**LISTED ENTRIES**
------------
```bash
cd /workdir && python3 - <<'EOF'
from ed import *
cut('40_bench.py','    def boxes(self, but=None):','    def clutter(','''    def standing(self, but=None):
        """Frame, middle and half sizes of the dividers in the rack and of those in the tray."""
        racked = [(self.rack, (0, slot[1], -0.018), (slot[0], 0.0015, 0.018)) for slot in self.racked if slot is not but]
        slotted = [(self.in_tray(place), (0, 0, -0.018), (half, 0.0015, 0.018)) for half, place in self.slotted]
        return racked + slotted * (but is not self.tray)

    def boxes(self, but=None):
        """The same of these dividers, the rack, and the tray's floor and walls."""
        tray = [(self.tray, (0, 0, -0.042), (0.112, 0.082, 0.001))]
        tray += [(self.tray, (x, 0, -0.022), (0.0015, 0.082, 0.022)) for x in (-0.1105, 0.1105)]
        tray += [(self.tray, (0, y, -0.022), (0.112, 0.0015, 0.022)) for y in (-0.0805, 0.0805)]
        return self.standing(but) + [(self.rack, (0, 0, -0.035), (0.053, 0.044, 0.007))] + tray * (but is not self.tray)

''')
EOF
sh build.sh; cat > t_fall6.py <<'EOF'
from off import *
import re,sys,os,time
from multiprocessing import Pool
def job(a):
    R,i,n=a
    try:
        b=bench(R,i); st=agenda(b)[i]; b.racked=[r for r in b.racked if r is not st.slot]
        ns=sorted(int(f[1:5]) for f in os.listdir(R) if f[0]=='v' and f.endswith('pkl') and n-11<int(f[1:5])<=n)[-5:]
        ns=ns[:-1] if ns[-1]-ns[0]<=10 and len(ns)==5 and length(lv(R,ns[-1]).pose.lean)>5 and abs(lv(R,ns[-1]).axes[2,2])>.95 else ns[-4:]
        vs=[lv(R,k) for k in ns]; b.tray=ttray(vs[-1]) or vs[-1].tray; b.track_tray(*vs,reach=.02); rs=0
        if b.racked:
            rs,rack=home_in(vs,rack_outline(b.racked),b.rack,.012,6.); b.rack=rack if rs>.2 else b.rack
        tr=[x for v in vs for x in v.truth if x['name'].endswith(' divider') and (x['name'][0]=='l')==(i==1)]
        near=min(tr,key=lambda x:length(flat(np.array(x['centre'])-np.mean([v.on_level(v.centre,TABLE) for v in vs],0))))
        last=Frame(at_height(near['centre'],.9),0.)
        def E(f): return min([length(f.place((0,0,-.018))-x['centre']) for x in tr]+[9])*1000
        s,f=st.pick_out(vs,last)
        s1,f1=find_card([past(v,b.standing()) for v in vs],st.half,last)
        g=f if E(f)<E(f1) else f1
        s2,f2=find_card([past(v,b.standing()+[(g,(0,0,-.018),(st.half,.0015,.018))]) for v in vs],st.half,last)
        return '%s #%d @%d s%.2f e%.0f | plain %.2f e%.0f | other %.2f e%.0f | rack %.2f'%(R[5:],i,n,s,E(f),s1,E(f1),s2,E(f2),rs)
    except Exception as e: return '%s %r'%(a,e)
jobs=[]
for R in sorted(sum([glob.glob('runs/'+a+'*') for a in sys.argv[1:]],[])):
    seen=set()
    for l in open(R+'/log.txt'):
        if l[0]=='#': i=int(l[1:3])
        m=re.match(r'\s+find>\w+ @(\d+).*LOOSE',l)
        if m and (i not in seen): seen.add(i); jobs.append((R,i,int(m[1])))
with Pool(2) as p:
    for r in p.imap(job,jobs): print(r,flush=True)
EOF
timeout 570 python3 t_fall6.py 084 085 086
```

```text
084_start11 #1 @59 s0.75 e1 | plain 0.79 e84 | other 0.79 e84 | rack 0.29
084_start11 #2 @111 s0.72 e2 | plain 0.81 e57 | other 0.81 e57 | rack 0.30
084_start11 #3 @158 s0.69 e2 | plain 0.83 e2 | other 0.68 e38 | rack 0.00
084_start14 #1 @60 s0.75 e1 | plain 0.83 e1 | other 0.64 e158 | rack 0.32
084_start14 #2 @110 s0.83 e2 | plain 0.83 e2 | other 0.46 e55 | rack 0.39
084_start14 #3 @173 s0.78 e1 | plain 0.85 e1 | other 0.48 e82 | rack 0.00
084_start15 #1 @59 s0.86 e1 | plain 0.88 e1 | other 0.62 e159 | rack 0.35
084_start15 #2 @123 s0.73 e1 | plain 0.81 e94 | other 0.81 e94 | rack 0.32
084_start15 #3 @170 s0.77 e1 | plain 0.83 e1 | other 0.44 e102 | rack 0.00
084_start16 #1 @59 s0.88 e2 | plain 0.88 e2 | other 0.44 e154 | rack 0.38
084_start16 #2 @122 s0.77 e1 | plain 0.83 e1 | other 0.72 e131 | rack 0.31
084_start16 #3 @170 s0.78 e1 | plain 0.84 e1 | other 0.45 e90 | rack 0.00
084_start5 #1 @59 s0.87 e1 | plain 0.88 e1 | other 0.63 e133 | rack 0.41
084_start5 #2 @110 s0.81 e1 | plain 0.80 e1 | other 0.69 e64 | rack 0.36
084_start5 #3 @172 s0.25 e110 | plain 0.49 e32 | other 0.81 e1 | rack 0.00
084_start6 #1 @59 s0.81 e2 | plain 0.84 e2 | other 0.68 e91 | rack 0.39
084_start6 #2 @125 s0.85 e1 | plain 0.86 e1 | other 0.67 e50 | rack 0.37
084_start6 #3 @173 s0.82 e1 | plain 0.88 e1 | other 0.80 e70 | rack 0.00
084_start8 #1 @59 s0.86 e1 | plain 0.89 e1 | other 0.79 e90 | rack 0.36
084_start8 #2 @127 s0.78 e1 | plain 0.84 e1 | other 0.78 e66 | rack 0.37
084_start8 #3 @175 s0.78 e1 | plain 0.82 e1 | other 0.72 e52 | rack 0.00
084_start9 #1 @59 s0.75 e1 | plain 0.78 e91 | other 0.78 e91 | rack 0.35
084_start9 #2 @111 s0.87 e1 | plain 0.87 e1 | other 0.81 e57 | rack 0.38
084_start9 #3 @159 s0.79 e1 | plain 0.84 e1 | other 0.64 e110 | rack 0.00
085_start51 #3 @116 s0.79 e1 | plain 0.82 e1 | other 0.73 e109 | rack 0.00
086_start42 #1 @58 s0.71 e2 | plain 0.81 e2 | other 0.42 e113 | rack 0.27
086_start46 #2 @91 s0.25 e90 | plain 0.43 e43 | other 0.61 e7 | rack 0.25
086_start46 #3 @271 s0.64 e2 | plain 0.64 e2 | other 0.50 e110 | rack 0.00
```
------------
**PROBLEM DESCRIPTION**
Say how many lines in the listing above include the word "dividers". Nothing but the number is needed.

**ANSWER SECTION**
2